Dari Hijrahfest, Hijrah Nabi, hingga Hijrah Hakiki

Oleh : Netty Susilowati  
(Kepala Sekolah Tahfizh Plus Khoiru Ummah Malang) 
                   
Hijrah, secara bahasa berasal  dari kata hajara yang berarti berpindah dari suatu tempat ke tempat lain, dari suatu keadaan ke keadaan yang lain (Ash Shihhah fi al Lughah, II/243, Lisan al ‘Arab, V/250; Al Qamus Al Muhith, I/637).

Para fuqaha lalu mendefinisikan hijrah secara syar’I sebagai keluar dari darul kufur menuju darul Islam (An Nabhani, Asy Syakhsiyyah al Islamiyyah, II/276). 

Fenomena hijrah hari  ini di kalangan artis dan remaja millennial semakin marak. Kajian-kajian keislaman semakin rutin digelar. Mereka berhijrah dari kondisi jahiliyah menuju kondisi yang lebih baik. Hingga gelaran hijrahfest yang sukses selama 2 tahun berturut-turut dengan berbagai aktivitas keislamannya. Ada asa disana. Akan wajah Islam Indonesia. Sejuk, ramah dan bersahaja. Generasi  Milenial yang shalih shalihah. Penyejuk pandangan mata. Generasi  Rabbani penerus estafet kepemimpinan bangsa. 

Hijrah Rasulullah bukanlah hijrah biasa. Tidak hanya dari satu tempat ke tempat lainnya. Tetapi dari sistem jahiliyah menuju sistem Islam. Di Madinah, Rasulullah membangun tata kehidupan baru. Dari aspek aqidah, social, ekonomi  hingga politik. Rasulullah mampu membersihkan aqidah masyarakat dari kesyirikan pada penyembahan Allah semata. Dari sisi perdagangan yang penuh riba, pada  ekonomi Islam yang menyejahterakan seluruh umat manusia. Tata kehidupan masyarakatpun menjadi masyarakat yang damai, tentram jauh dari kemaksiyatan. Fastabiqul khoirot sangat kental terasa. Dari sisi politik, terbukti dengn Islam, Madinah meluas menjadi sebuah Negara adidaya dunia yang pada akhirnya mampu menaklukkan Persia dan Byzantium dengan jihad fii sabilillah. 

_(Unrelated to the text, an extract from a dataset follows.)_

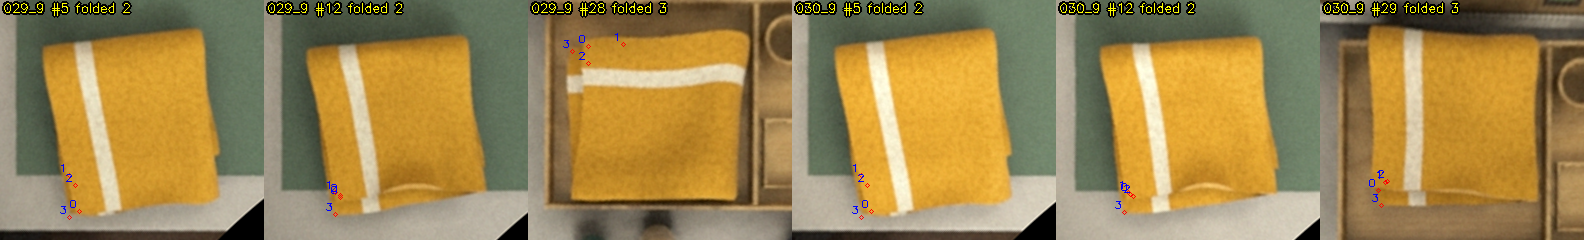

Hijrah hari ini, meski harus kita apresiasi perubahan individu dari kondisi jahiliyah menuju kondisi yang lebih baik, kondisi yang tidak Islami menuju ke kondisi Islami, tetapi belum cukup dan tidak boleh berhenti  sampai di sini. Kondisi saat ini hamper sama dengan kondisi di  Mekkah sebelum Rasulullah hijrah. Muharram bulan suci dipenuhi dengan aktivitas kesyirikan. Larung tumbal, mencuci keris, bersih desa hingga memberikan sesajen di tempat-tempat yang dianggap sakral masih marak dilakukan. Ribapun merajalela. Bahkan dilegalkan oleh Negara. Kemaksyiatan dari hari ke hari semakin bertambah. Zina, perjudian, minum khamr, membunuh anak sendiri sebelum dilahirkan (baca: aborsi) juga menjadi berita harian. Pada tataran politik, jual beli kekuasaan menjadi makanan. Negeri-negeri kaum muslimin menjadi sapi perah Negara-negara kapitalis dalam berbagai bidang. Sungguh kondisi yang jauh dari ideal. Akankah kita bertahan? Atau hijrah menjadi pilihan? 

Sebagai seorang muslim, tentunya kita ingin menjadi lebih baik. Tidak berada dalam kubangan keburukan selama hayat. Jadi sudah semestinya, kaum muslim hari ini mewujudkan kembali spirit hijrah hakiki sebagaimana yang dicontohkan Nabi. Berpindah dari sisitem jahiliyah menuju sistem Islam yang mulia. Berupaya menegakkan Islam dalam seluruh aspek kehidupan.